But the thing is, there’s something about Red, White & Royal Blue that makes everything within its pages feel, well, not that implausible. This is a book of dreams, but the dreams it holds feel possible. People out there, like President Ellen Claremont, like Senator Rafael Luna (oh, Luna – if the book contains a secondary ‘love story,’ it’s the relationship between Alex and his mentor slash muse, which will rip your heart out and blow it up like a balloon), like Nora Holleran, like Percy Okonjo, like Princess Catherine – they exist. I know they do. What they want for the world is possible. What they could do with their power is possible.

What Red, White & Blue says to me – what it should say to every reader – is “You deserve this. You can have this. Do not settle for anything less than this.” Novels are guidebooks to the human condition, after all, and McQuiston is charting us a map of a better world.

While the events of the past few years have completely obliterated my faith in humanity as a whole, what they have taught me is how little facts alone hold up and how powerful the rhetoric that makes you feel seen and supported can be.

The proof is in those who got us into this mess – the people who are currently feeling seen and supported by the permission to discriminate that those in power are offering, not to mention the damage being done to and by the groups of people who think they’re being seen and supported but are in fact being used. We’ve seen the causality of rhetoric when used to lie and fearmonger.

But rhetoric in and of itself is not a dirty word. It is merely the art of persuasion, and if those capable of harnessing it for good can tap into the same power grid and spin not lies and fear, but truth and dreams; if they can grant us permission to hope again, put the feeling of it in our hands, our mouths, our hearts – well, with the right people telling the right stories, together we might be able to rewrite history. The first step is believing that we deserve it, that we can have it, that we can make a future where we don’t have to settle for anything less.

London’s Pride Parade took place this weekend, and in the summer of another world’s 2019, Henry Fox-Mountchristen-Windsor knows exactly who he is and exactly what he’s missing. Also commemorating 50 years of the gay rights movement, the Pride in London theme this year is ‘Jubilee,’ the ancient Biblical word now best known as a quintessentially British term to describe the special anniversaries of a monarch’s reign.

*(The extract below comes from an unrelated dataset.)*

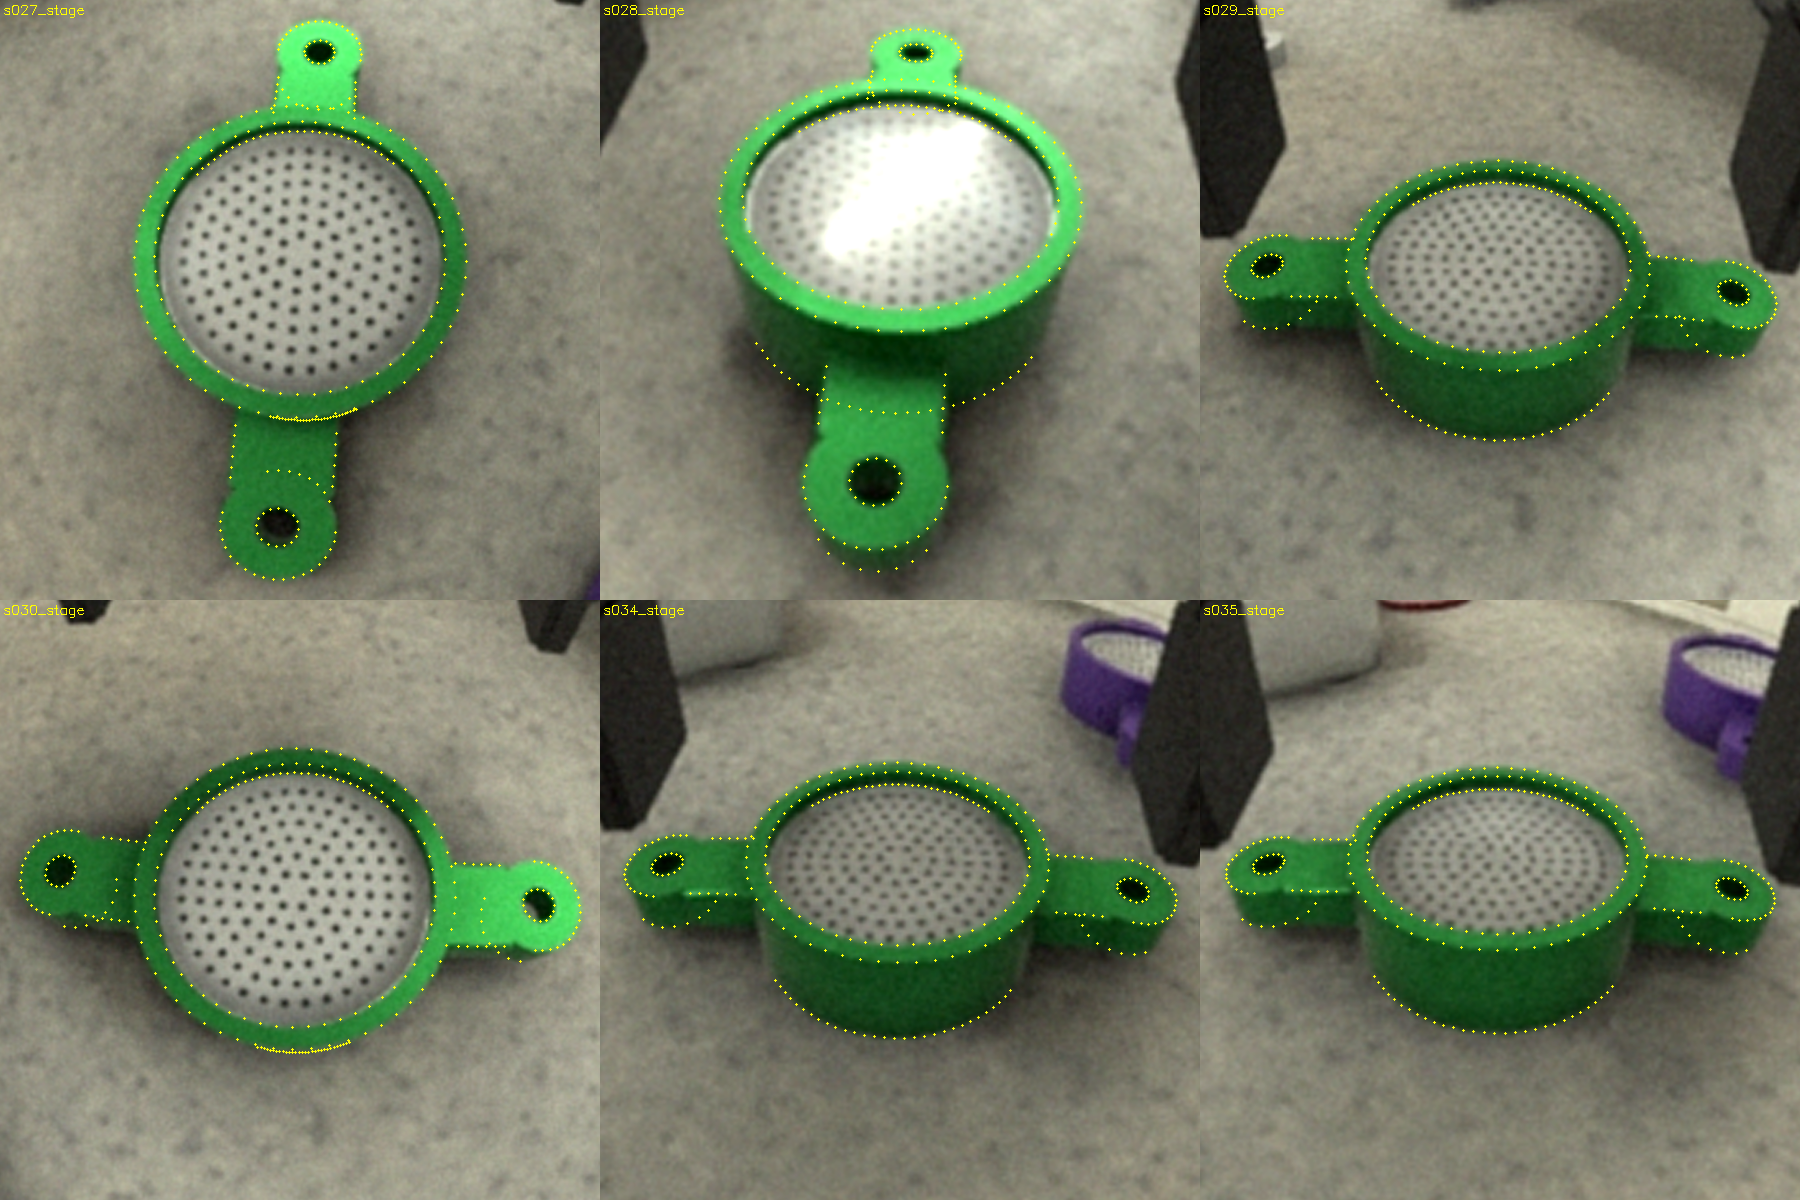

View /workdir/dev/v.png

How cruel that must feel, how it must burn him, trapped in a closet the size of Windsor Castle. At Buckingham, where the parade passes by a stone’s throw away, or at home in Kensington a couple of miles across Hyde Park, his palaces are prisons. His life has never been his own for reasons that don’t begin or end with his sexuality, and that is where my bond with this book really begins.

I’ve always been moved by stories that deconstruct the private trauma of those who have to live in the public eye. And I think a lot of people are, it’s a story we tell a lot, quite sensitively, in many forms of fiction. Red, White & Royal Blue is one of these. The suffering that can accompany extreme privilege is a lot more complex than just #champagneproblems, although it’s easy to dismiss on the grand scale of poverty and oppression.

But it’s isolating and dehumanizing and the darkness of it becomes even harder to bear when your life in the public eye is not something you signed up for: if, rather than being borne of a personal career choice, it is instead something that was forced upon you, or became unavoidably tangential to your life, or, worst of all, if it is something that you were born into.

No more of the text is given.